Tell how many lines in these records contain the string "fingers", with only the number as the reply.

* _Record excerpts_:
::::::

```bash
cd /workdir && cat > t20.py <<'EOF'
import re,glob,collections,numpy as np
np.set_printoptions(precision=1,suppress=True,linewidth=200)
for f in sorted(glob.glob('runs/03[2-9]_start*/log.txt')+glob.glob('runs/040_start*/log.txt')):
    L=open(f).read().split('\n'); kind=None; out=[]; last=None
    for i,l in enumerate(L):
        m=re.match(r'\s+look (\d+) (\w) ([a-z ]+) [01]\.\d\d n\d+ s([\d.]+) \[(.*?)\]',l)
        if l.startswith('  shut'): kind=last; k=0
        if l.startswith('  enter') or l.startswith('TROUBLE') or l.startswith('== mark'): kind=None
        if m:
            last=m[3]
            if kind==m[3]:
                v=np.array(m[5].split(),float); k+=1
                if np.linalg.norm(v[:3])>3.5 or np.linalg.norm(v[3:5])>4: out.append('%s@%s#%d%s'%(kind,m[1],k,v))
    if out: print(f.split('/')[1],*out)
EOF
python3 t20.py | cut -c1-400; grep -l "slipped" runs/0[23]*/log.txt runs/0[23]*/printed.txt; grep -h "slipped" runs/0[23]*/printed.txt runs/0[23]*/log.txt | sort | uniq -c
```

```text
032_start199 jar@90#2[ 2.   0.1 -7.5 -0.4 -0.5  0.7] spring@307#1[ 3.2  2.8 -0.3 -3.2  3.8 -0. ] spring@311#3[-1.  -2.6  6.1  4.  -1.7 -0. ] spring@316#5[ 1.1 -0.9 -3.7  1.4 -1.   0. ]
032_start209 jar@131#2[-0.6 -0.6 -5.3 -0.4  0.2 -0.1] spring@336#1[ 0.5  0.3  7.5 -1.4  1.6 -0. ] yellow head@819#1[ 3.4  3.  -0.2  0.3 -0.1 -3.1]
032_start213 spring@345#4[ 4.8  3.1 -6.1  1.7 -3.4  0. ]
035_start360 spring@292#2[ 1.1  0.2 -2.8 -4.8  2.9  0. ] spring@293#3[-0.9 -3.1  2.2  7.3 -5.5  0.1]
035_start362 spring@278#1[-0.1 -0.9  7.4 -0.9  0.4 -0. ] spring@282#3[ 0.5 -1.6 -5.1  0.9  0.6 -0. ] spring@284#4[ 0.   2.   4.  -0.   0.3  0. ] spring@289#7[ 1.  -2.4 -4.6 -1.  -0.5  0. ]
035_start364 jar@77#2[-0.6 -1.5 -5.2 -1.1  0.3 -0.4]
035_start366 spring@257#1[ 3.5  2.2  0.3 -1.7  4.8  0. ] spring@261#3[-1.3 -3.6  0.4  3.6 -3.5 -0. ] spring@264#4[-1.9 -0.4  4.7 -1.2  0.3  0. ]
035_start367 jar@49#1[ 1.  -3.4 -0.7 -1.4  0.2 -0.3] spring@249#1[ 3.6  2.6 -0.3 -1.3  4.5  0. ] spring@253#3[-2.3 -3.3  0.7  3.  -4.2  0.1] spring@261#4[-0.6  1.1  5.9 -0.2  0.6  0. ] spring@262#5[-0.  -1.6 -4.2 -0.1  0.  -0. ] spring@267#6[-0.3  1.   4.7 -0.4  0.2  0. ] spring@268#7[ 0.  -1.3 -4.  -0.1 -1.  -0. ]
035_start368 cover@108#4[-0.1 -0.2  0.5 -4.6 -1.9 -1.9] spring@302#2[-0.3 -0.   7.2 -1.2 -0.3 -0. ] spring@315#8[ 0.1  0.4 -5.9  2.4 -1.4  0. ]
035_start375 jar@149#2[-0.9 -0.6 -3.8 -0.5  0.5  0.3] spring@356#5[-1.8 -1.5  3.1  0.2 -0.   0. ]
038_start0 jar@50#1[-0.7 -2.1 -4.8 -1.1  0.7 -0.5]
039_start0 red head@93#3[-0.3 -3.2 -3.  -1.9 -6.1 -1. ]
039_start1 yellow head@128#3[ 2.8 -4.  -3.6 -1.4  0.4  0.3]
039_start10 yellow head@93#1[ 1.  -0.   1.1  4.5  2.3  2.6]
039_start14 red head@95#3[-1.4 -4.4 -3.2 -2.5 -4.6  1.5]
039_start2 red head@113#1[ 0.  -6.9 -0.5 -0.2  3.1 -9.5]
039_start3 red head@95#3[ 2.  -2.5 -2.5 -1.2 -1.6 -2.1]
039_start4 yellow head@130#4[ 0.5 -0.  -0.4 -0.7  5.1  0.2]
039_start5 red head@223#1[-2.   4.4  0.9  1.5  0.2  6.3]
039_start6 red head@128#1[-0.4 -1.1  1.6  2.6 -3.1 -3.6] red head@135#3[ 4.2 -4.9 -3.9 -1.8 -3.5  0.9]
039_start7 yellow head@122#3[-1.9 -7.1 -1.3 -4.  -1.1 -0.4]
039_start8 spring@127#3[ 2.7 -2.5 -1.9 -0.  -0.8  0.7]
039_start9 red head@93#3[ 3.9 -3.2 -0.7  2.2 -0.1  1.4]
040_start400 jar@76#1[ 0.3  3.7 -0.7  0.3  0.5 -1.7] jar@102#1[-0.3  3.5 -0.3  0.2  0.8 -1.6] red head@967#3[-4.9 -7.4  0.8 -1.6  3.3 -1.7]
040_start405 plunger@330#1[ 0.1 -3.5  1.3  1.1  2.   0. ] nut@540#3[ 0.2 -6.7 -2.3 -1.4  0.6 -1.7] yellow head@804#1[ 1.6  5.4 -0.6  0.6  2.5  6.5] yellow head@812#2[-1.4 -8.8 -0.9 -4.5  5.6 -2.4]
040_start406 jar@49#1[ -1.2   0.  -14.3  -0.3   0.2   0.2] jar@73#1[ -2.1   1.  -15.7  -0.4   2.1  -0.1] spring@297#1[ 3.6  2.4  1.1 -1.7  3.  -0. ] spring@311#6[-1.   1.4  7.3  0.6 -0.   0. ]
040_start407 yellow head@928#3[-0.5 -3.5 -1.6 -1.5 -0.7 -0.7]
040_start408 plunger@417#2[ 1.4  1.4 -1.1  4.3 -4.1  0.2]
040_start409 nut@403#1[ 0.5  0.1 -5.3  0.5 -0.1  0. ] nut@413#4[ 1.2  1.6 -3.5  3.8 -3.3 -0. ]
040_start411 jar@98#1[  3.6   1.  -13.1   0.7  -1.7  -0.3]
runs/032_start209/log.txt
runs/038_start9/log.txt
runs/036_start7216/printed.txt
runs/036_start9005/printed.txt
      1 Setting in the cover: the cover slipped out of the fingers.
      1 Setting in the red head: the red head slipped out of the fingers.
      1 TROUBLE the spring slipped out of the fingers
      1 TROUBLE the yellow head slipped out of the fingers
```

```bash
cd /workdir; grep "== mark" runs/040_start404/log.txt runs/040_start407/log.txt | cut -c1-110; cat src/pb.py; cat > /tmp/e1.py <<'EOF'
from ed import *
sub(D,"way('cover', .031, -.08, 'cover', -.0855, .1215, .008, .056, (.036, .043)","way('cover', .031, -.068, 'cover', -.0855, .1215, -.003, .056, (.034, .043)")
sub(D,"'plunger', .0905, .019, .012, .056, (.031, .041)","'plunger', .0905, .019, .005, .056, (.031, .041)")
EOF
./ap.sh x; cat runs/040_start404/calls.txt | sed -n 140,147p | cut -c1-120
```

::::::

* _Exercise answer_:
4